Somebody in the audience say, But why you never do any mas that was just beautiful? The age of Mancrab is mass distraction. The age of Mancrab is the tenseness in the aftermath of an election. Mancrab is the Indian woman in Tobago who gets shouted at from a car in Scarborough—“We doh want allyuh here”—and the African woman in Tunapuna who gets shouted at—“Is we time now.”
It is the braying illiteracy of leaders who know the buttons to press to create hysteria. Life is the Savannah stage and we are in a nightmare of our own creating. They don’t know the difference between a portfolio and posing. They playing a big mas of knowing what they doing. But their masks are slipping. Is not Uncle Alwyn build their mas. This Partnership mas was not a carefully constructed bit of engineering wonder.

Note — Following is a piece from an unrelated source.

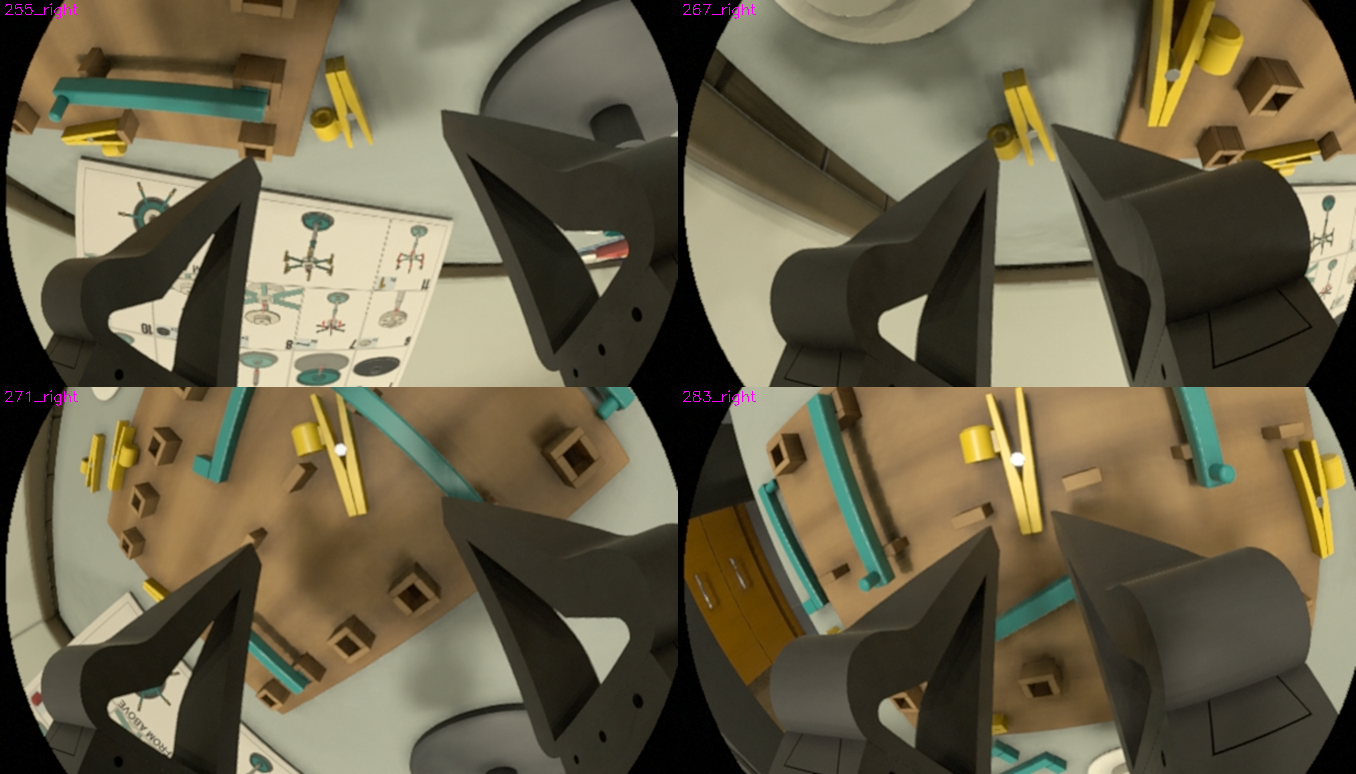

This mas that our leaders are playing with is our lives. This age of Mancrab mas with the blood spreading until it soaks us all. It’s more than a Carnival tabanca for a time when mas used to mean something. When the self you were playing was not a vain and vacuous version.
But the most terrible and terrifying evidence that we are in the age of Mancrab is in the fact that if you were to say that word to anyone under 30, the likelihood is that they wouldn’t have a clue what you were talking about. The age of Mancrab is most evidenced in the lack of awareness of the nightmare. The lack of consciousness that we are even asleep.
The blood is spreading as we sleep and there is nothing and none to raise the alarm.